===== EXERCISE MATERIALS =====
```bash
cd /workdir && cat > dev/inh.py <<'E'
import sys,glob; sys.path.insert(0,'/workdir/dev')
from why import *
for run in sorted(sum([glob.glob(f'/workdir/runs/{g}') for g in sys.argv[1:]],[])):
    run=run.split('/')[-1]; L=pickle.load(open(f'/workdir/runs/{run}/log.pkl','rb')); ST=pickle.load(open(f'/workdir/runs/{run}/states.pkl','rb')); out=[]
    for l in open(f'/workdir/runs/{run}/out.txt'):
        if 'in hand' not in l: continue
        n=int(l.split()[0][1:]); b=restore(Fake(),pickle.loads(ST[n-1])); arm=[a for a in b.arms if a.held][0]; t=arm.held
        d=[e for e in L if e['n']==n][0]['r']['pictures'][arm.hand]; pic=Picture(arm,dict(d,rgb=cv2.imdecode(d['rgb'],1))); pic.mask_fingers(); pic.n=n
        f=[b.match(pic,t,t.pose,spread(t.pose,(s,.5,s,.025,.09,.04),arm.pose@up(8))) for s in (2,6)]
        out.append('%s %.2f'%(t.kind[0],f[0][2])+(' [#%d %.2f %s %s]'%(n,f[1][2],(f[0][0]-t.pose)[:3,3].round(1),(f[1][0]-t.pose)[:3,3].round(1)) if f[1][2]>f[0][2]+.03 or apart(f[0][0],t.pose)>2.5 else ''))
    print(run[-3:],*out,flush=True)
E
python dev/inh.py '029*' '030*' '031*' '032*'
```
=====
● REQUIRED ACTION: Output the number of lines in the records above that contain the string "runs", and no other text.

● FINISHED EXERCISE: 3